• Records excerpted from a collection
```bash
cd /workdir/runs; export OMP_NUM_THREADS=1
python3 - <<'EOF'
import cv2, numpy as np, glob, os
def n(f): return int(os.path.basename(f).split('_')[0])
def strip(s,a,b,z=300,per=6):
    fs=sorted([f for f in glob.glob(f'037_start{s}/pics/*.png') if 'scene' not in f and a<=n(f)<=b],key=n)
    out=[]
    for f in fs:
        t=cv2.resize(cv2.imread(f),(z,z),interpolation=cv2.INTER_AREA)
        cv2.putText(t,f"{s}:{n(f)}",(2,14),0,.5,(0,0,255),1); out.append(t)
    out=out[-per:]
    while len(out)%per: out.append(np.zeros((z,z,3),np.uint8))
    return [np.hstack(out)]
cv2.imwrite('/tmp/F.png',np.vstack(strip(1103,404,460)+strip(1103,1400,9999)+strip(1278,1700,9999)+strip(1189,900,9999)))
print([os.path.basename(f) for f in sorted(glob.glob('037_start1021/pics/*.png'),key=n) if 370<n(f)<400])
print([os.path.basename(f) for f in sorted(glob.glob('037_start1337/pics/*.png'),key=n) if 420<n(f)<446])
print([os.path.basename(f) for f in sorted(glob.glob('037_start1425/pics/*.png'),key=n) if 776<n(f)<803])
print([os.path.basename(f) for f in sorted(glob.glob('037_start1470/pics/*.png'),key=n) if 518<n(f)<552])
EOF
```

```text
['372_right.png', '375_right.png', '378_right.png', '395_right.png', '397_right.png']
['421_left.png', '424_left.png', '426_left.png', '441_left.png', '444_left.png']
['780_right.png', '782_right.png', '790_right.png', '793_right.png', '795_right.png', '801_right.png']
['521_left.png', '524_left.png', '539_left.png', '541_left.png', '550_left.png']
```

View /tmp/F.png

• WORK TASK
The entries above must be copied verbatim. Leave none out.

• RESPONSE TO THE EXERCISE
```bash
cd /workdir/runs; export OMP_NUM_THREADS=1
python3 - <<'EOF'
import cv2, numpy as np, glob, os
def n(f): return int(os.path.basename(f).split('_')[0])
def strip(s,a,b,z=300,per=6):
    fs=sorted([f for f in glob.glob(f'037_start{s}/pics/*.png') if 'scene' not in f and a<=n(f)<=b],key=n)
    out=[]
    for f in fs:
        t=cv2.resize(cv2.imread(f),(z,z),interpolation=cv2.INTER_AREA)
        cv2.putText(t,f"{s}:{n(f)}",(2,14),0,.5,(0,0,255),1); out.append(t)
    out=out[-per:]
    while len(out)%per: out.append(np.zeros((z,z,3),np.uint8))
    return [np.hstack(out)]
cv2.imwrite('/tmp/F.png',np.vstack(strip(1103,404,460)+strip(1103,1400,9999)+strip(1278,1700,9999)+strip(1189,900,9999)))
print([os.path.basename(f) for f in sorted(glob.glob('037_start1021/pics/*.png'),key=n) if 370<n(f)<400])
print([os.path.basename(f) for f in sorted(glob.glob('037_start1337/pics/*.png'),key=n) if 420<n(f)<446])
print([os.path.basename(f) for f in sorted(glob.glob('037_start1425/pics/*.png'),key=n) if 776<n(f)<803])
print([os.path.basename(f) for f in sorted(glob.glob('037_start1470/pics/*.png'),key=n) if 518<n(f)<552])
EOF
```

```text
['372_right.png', '375_right.png', '378_right.png', '395_right.png', '397_right.png']
['421_left.png', '424_left.png', '426_left.png', '441_left.png', '444_left.png']
['780_right.png', '782_right.png', '790_right.png', '793_right.png', '795_right.png', '801_right.png']
['521_left.png', '524_left.png', '539_left.png', '541_left.png', '550_left.png']
```

View /tmp/F.png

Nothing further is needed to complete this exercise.